Близнецы понимают это, но оба молчат.
Входная дверь захлопывается. В квартире становится ужасающе тихо.
— Вот мы и остались одни, — звучит пронизанный сочувствием голос. Элиот нерешительно оборачивается и видит на пороге своей комнаты Шарлотту. В полутьме её волосы переливаются медью, а кончик конопатого носа, как и подушечки пальцев, чернеет обморожением. Немёртвая складывает руки на груди и добро улыбается. — Здравствуй, Элиот.

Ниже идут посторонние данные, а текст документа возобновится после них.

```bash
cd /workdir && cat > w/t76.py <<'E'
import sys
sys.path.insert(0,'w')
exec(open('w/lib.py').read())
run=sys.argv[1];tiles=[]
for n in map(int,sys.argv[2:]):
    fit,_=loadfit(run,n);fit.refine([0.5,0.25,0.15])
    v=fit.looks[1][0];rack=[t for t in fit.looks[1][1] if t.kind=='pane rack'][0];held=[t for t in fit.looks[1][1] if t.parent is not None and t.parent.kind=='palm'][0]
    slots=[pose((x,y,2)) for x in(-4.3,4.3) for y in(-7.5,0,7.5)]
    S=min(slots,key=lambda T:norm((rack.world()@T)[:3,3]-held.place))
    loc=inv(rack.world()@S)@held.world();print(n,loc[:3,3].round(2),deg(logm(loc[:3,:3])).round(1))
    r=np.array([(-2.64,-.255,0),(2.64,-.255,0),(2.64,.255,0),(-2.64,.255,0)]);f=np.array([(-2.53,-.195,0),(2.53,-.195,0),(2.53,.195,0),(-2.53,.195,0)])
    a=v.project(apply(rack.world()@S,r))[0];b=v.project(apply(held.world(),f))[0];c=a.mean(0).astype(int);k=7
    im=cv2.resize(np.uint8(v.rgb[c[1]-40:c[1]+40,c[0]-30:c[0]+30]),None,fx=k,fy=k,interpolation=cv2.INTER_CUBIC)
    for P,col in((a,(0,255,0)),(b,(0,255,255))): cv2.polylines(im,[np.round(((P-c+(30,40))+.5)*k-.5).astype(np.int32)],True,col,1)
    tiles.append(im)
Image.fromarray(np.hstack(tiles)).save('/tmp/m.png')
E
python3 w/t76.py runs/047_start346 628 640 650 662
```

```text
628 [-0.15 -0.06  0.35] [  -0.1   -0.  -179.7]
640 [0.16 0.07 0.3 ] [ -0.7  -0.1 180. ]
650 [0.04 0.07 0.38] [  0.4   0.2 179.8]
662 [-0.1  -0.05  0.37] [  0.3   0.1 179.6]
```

Глава третья. Однажды в октябре
«Запись от 6.15: …нам удалось выяснить, что Федра, как и прочие всадники Немока, имеет терминальную стадию, но не каждый экзи́т (разговорное название носителей недуга — прим. редактора) до неё доживает: в организме больного начинают происходить необратимые изменения, приводящие к летальному исходу. Согласно прошлогодней статистике, чаще всего пациенты с таким диагнозом умирали от диффузного экзитоза и эмболии…
Запись от 6.28: …при изучении заболевания в НИИ “Кемистри” среди подопытных был выявлен экзит с терминальной стадией Федры. Несмотря на полиорганное поражение организма, на протяжении всего периода содержания состояние носителя оставалось стабильным. Как предположил мой коллега С. Блок, организм подопытного находится в симбиозе с паразитами: в голове экзита была обнаружена экзитальная капсула — киста, задевающая гипоталамус и сдавливающая соседние участки мозга…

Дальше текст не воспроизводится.